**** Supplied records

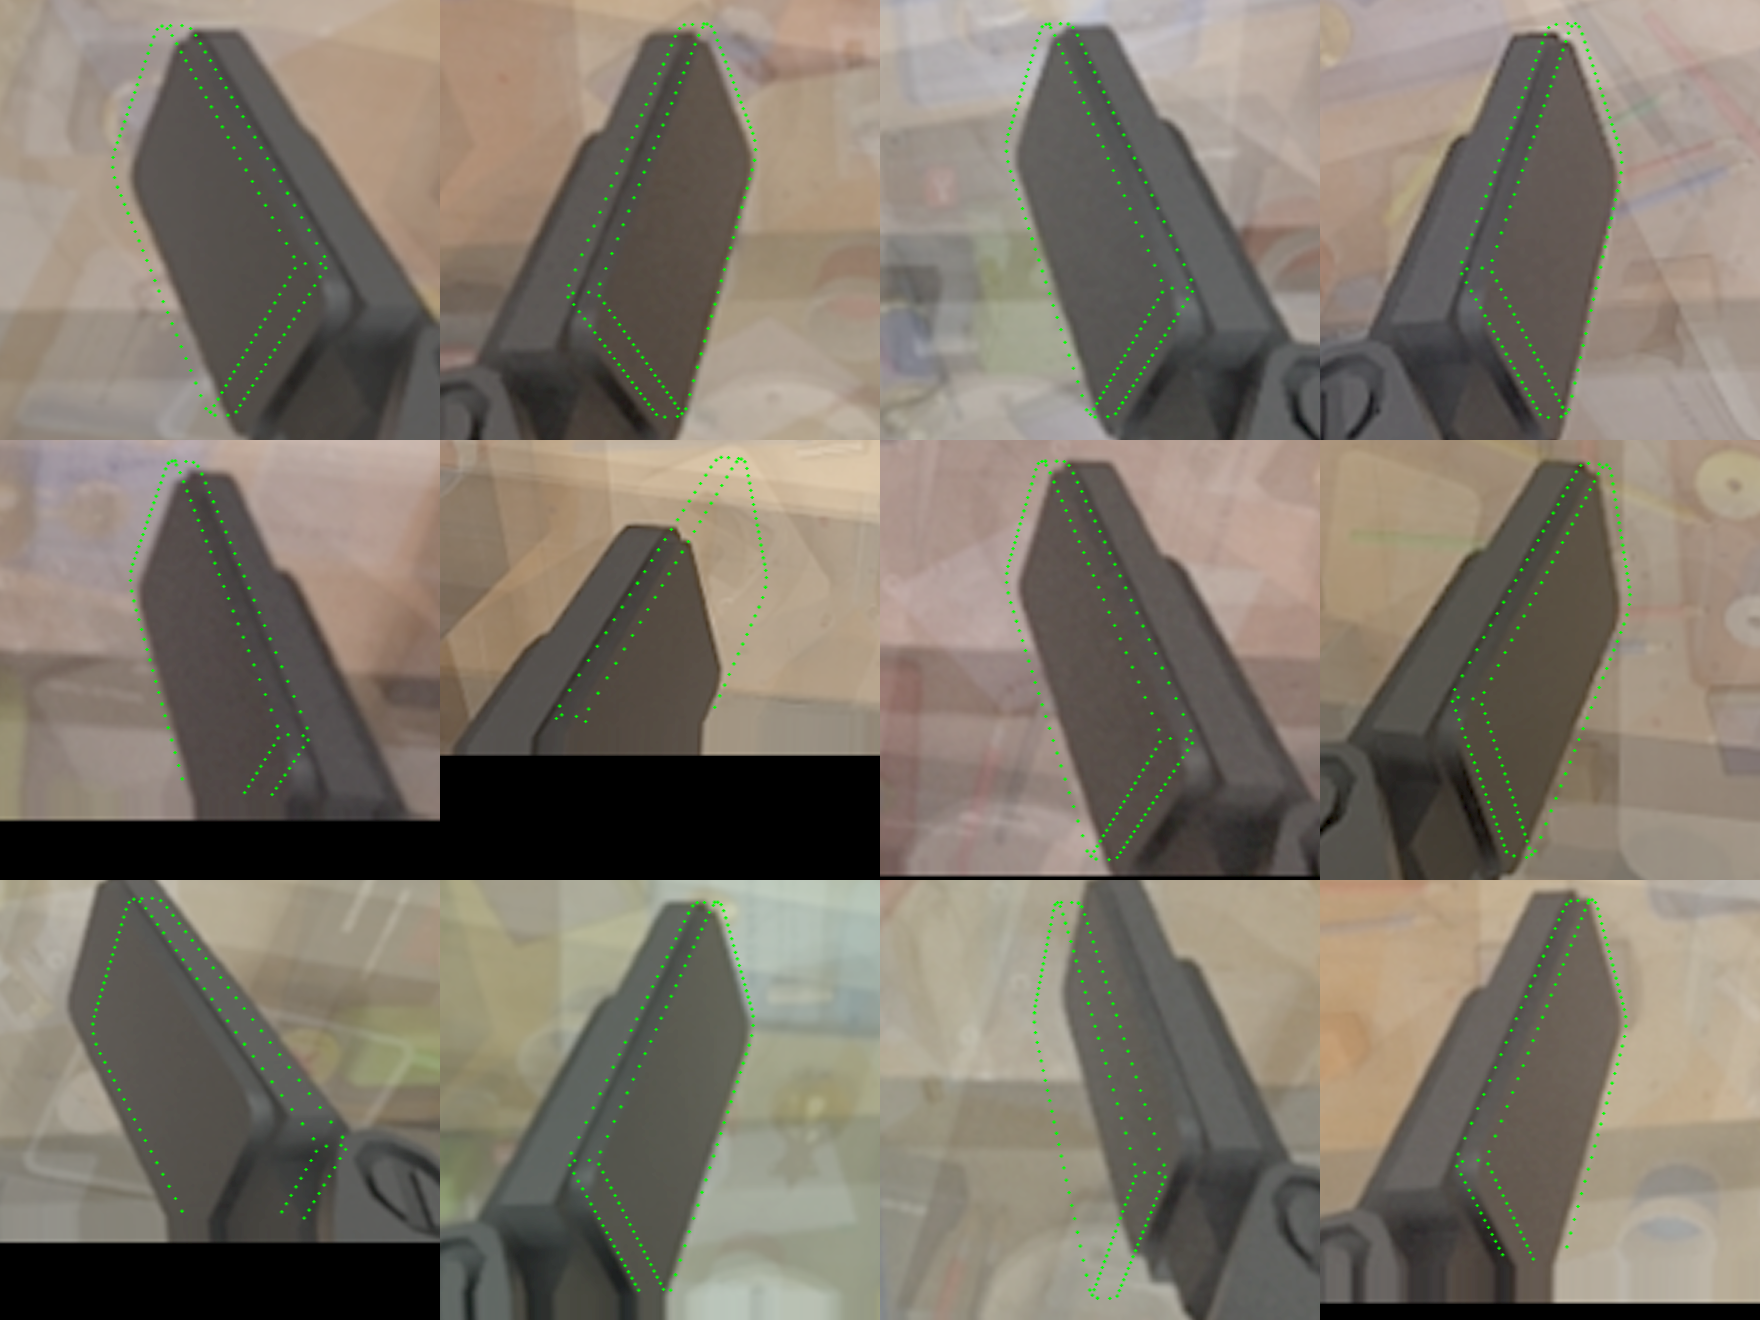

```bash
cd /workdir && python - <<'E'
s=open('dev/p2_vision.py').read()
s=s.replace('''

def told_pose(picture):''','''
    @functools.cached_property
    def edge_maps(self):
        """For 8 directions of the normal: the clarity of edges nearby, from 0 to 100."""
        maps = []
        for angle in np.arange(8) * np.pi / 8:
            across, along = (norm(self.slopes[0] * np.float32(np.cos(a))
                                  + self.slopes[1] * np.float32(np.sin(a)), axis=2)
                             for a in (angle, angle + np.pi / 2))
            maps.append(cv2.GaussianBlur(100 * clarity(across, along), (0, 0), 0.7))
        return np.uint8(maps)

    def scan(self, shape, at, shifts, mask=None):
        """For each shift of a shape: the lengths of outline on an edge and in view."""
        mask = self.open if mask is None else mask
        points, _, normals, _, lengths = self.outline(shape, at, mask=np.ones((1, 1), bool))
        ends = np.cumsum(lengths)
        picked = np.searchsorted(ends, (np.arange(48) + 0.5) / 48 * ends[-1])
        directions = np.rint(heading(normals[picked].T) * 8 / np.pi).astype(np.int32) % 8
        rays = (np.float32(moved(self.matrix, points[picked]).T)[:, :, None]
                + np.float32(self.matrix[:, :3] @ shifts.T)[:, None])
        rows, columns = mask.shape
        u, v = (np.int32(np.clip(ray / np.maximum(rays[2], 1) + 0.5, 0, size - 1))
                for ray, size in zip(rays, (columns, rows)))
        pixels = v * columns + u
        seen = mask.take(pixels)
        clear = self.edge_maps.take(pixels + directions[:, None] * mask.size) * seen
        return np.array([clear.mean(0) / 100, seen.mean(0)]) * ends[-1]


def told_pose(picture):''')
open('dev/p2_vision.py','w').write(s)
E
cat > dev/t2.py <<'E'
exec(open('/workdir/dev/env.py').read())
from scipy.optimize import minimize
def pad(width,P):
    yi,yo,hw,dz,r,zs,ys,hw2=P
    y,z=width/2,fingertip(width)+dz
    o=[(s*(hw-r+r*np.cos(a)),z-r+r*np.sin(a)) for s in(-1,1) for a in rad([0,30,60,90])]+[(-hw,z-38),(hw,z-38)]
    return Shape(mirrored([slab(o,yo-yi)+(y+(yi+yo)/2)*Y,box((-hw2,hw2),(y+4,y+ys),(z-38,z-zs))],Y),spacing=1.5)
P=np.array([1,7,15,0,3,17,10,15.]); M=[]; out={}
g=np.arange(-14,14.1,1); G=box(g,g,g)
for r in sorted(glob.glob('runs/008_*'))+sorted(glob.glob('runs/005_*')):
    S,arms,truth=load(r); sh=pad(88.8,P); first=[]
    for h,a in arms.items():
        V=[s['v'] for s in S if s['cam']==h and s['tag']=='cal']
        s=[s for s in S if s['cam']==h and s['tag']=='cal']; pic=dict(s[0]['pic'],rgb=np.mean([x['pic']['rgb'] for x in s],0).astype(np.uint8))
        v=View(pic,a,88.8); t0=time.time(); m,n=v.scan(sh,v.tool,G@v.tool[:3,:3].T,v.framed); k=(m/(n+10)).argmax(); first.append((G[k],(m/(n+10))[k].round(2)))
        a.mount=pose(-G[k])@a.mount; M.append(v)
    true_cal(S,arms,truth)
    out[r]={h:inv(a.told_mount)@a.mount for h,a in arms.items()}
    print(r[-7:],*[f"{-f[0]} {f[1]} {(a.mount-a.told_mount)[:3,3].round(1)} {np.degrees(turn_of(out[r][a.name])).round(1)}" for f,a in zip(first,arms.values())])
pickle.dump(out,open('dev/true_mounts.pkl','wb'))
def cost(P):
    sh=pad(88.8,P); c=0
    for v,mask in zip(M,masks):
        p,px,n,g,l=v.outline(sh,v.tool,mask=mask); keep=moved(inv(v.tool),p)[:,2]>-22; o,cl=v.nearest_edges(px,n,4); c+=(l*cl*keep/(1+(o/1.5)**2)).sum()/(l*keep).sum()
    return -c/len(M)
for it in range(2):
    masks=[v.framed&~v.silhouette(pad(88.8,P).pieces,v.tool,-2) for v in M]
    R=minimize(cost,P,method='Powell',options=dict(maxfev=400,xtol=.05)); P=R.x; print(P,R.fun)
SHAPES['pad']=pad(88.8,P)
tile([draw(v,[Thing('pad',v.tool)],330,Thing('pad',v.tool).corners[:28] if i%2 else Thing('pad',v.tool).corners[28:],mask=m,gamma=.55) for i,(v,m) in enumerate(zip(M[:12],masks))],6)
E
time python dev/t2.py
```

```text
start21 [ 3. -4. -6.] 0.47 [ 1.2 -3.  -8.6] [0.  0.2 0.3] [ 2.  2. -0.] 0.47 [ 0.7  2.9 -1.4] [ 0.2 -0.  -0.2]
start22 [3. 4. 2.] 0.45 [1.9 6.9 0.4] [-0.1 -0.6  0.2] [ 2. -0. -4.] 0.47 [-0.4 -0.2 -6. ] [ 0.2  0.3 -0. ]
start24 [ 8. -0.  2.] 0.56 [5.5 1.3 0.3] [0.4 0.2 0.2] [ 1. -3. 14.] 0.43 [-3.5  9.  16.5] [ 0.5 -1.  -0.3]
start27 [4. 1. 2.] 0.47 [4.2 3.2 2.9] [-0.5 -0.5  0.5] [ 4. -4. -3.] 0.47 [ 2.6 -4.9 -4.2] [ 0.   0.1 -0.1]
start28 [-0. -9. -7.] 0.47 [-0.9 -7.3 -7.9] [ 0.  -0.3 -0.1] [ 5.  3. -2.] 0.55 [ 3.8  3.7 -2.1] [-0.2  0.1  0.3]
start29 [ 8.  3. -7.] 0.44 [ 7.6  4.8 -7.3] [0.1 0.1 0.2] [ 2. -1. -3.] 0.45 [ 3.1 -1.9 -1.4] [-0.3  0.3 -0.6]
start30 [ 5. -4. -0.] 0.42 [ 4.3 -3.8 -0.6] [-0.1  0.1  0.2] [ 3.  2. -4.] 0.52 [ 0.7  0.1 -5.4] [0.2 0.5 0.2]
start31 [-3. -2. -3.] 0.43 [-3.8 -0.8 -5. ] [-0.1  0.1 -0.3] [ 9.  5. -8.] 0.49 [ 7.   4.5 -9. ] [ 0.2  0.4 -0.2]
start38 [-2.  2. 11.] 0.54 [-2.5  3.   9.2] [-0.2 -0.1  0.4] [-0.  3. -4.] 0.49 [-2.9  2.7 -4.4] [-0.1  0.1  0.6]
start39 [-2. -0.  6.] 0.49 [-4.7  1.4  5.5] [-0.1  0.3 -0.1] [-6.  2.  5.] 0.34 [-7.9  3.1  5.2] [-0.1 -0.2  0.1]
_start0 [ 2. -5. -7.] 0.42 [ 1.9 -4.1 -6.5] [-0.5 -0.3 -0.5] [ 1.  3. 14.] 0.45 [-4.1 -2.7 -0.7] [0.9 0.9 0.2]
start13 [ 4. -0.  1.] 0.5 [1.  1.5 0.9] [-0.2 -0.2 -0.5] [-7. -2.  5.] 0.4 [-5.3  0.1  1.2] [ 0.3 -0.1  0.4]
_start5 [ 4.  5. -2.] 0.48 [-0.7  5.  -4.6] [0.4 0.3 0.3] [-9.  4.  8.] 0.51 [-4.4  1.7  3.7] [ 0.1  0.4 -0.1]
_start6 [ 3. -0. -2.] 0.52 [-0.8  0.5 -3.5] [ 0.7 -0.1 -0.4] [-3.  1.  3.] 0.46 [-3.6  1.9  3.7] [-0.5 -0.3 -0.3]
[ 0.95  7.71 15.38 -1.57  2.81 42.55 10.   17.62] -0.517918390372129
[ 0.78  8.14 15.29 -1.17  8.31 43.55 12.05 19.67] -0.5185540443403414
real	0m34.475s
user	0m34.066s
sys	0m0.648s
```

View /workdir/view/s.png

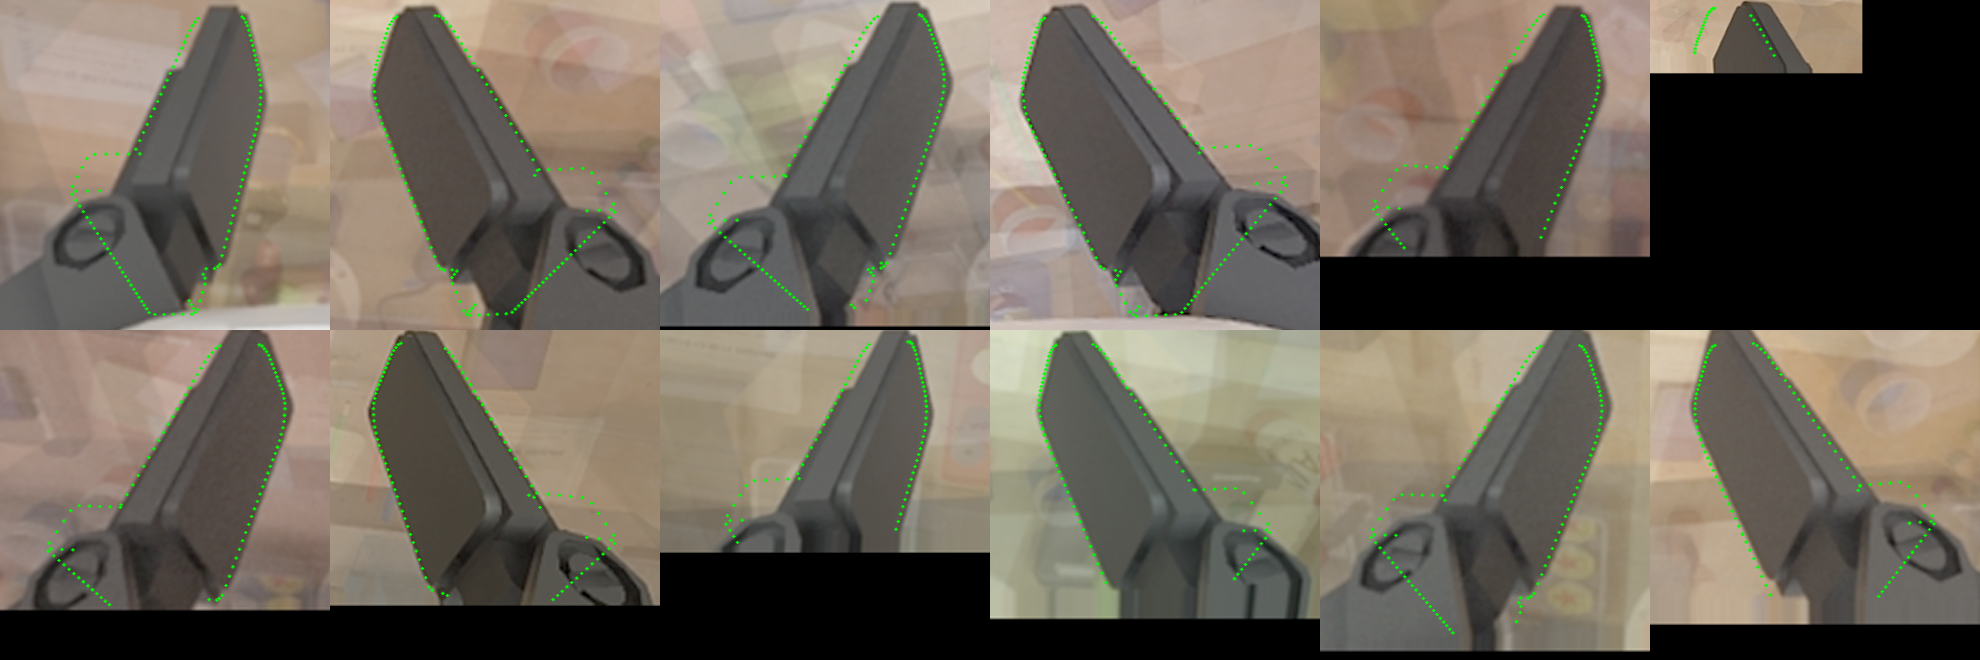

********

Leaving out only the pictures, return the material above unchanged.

```bash
cd /workdir && python - <<'E'
s=open('dev/p2_vision.py').read()
s=s.replace('''

def told_pose(picture):''','''
    @functools.cached_property
    def edge_maps(self):
        """For 8 directions of the normal: the clarity of edges nearby, from 0 to 100."""
        maps = []
        for angle in np.arange(8) * np.pi / 8:
            across, along = (norm(self.slopes[0] * np.float32(np.cos(a))
                                  + self.slopes[1] * np.float32(np.sin(a)), axis=2)
                             for a in (angle, angle + np.pi / 2))
            maps.append(cv2.GaussianBlur(100 * clarity(across, along), (0, 0), 0.7))
        return np.uint8(maps)

    def scan(self, shape, at, shifts, mask=None):
        """For each shift of a shape: the lengths of outline on an edge and in view."""
        mask = self.open if mask is None else mask
        points, _, normals, _, lengths = self.outline(shape, at, mask=np.ones((1, 1), bool))
        ends = np.cumsum(lengths)
        picked = np.searchsorted(ends, (np.arange(48) + 0.5) / 48 * ends[-1])
        directions = np.rint(heading(normals[picked].T) * 8 / np.pi).astype(np.int32) % 8
        rays = (np.float32(moved(self.matrix, points[picked]).T)[:, :, None]
                + np.float32(self.matrix[:, :3] @ shifts.T)[:, None])
        rows, columns = mask.shape
        u, v = (np.int32(np.clip(ray / np.maximum(rays[2], 1) + 0.5, 0, size - 1))
                for ray, size in zip(rays, (columns, rows)))
        pixels = v * columns + u
        seen = mask.take(pixels)
        clear = self.edge_maps.take(pixels + directions[:, None] * mask.size) * seen
        return np.array([clear.mean(0) / 100, seen.mean(0)]) * ends[-1]


def told_pose(picture):''')
open('dev/p2_vision.py','w').write(s)
E
cat > dev/t2.py <<'E'
exec(open('/workdir/dev/env.py').read())
from scipy.optimize import minimize
def pad(width,P):
    yi,yo,hw,dz,r,zs,ys,hw2=P
    y,z=width/2,fingertip(width)+dz
    o=[(s*(hw-r+r*np.cos(a)),z-r+r*np.sin(a)) for s in(-1,1) for a in rad([0,30,60,90])]+[(-hw,z-38),(hw,z-38)]
    return Shape(mirrored([slab(o,yo-yi)+(y+(yi+yo)/2)*Y,box((-hw2,hw2),(y+4,y+ys),(z-38,z-zs))],Y),spacing=1.5)
P=np.array([1,7,15,0,3,17,10,15.]); M=[]; out={}
g=np.arange(-14,14.1,1); G=box(g,g,g)
for r in sorted(glob.glob('runs/008_*'))+sorted(glob.glob('runs/005_*')):
    S,arms,truth=load(r); sh=pad(88.8,P); first=[]
    for h,a in arms.items():
        V=[s['v'] for s in S if s['cam']==h and s['tag']=='cal']
        s=[s for s in S if s['cam']==h and s['tag']=='cal']; pic=dict(s[0]['pic'],rgb=np.mean([x['pic']['rgb'] for x in s],0).astype(np.uint8))
        v=View(pic,a,88.8); t0=time.time(); m,n=v.scan(sh,v.tool,G@v.tool[:3,:3].T,v.framed); k=(m/(n+10)).argmax(); first.append((G[k],(m/(n+10))[k].round(2)))
        a.mount=pose(-G[k])@a.mount; M.append(v)
    true_cal(S,arms,truth)
    out[r]={h:inv(a.told_mount)@a.mount for h,a in arms.items()}
    print(r[-7:],*[f"{-f[0]} {f[1]} {(a.mount-a.told_mount)[:3,3].round(1)} {np.degrees(turn_of(out[r][a.name])).round(1)}" for f,a in zip(first,arms.values())])
pickle.dump(out,open('dev/true_mounts.pkl','wb'))
def cost(P):
    sh=pad(88.8,P); c=0
    for v,mask in zip(M,masks):
        p,px,n,g,l=v.outline(sh,v.tool,mask=mask); keep=moved(inv(v.tool),p)[:,2]>-22; o,cl=v.nearest_edges(px,n,4); c+=(l*cl*keep/(1+(o/1.5)**2)).sum()/(l*keep).sum()
    return -c/len(M)
for it in range(2):
    masks=[v.framed&~v.silhouette(pad(88.8,P).pieces,v.tool,-2) for v in M]
    R=minimize(cost,P,method='Powell',options=dict(maxfev=400,xtol=.05)); P=R.x; print(P,R.fun)
SHAPES['pad']=pad(88.8,P)
tile([draw(v,[Thing('pad',v.tool)],330,Thing('pad',v.tool).corners[:28] if i%2 else Thing('pad',v.tool).corners[28:],mask=m,gamma=.55) for i,(v,m) in enumerate(zip(M[:12],masks))],6)
E
time python dev/t2.py
```

```text
start21 [ 3. -4. -6.] 0.47 [ 1.2 -3.  -8.6] [0.  0.2 0.3] [ 2.  2. -0.] 0.47 [ 0.7  2.9 -1.4] [ 0.2 -0.  -0.2]
start22 [3. 4. 2.] 0.45 [1.9 6.9 0.4] [-0.1 -0.6  0.2] [ 2. -0. -4.] 0.47 [-0.4 -0.2 -6. ] [ 0.2  0.3 -0. ]
start24 [ 8. -0.  2.] 0.56 [5.5 1.3 0.3] [0.4 0.2 0.2] [ 1. -3. 14.] 0.43 [-3.5  9.  16.5] [ 0.5 -1.  -0.3]
start27 [4. 1. 2.] 0.47 [4.2 3.2 2.9] [-0.5 -0.5  0.5] [ 4. -4. -3.] 0.47 [ 2.6 -4.9 -4.2] [ 0.   0.1 -0.1]
start28 [-0. -9. -7.] 0.47 [-0.9 -7.3 -7.9] [ 0.  -0.3 -0.1] [ 5.  3. -2.] 0.55 [ 3.8  3.7 -2.1] [-0.2  0.1  0.3]
start29 [ 8.  3. -7.] 0.44 [ 7.6  4.8 -7.3] [0.1 0.1 0.2] [ 2. -1. -3.] 0.45 [ 3.1 -1.9 -1.4] [-0.3  0.3 -0.6]
start30 [ 5. -4. -0.] 0.42 [ 4.3 -3.8 -0.6] [-0.1  0.1  0.2] [ 3.  2. -4.] 0.52 [ 0.7  0.1 -5.4] [0.2 0.5 0.2]
start31 [-3. -2. -3.] 0.43 [-3.8 -0.8 -5. ] [-0.1  0.1 -0.3] [ 9.  5. -8.] 0.49 [ 7.   4.5 -9. ] [ 0.2  0.4 -0.2]
start38 [-2.  2. 11.] 0.54 [-2.5  3.   9.2] [-0.2 -0.1  0.4] [-0.  3. -4.] 0.49 [-2.9  2.7 -4.4] [-0.1  0.1  0.6]
start39 [-2. -0.  6.] 0.49 [-4.7  1.4  5.5] [-0.1  0.3 -0.1] [-6.  2.  5.] 0.34 [-7.9  3.1  5.2] [-0.1 -0.2  0.1]
_start0 [ 2. -5. -7.] 0.42 [ 1.9 -4.1 -6.5] [-0.5 -0.3 -0.5] [ 1.  3. 14.] 0.45 [-4.1 -2.7 -0.7] [0.9 0.9 0.2]
start13 [ 4. -0.  1.] 0.5 [1.  1.5 0.9] [-0.2 -0.2 -0.5] [-7. -2.  5.] 0.4 [-5.3  0.1  1.2] [ 0.3 -0.1  0.4]
_start5 [ 4.  5. -2.] 0.48 [-0.7  5.  -4.6] [0.4 0.3 0.3] [-9.  4.  8.] 0.51 [-4.4  1.7  3.7] [ 0.1  0.4 -0.1]
_start6 [ 3. -0. -2.] 0.52 [-0.8  0.5 -3.5] [ 0.7 -0.1 -0.4] [-3.  1.  3.] 0.46 [-3.6  1.9  3.7] [-0.5 -0.3 -0.3]
[ 0.95  7.71 15.38 -1.57  2.81 42.55 10.   17.62] -0.517918390372129
[ 0.78  8.14 15.29 -1.17  8.31 43.55 12.05 19.67] -0.5185540443403414
real	0m34.475s
user	0m34.066s
sys	0m0.648s
```

View /workdir/view/s.png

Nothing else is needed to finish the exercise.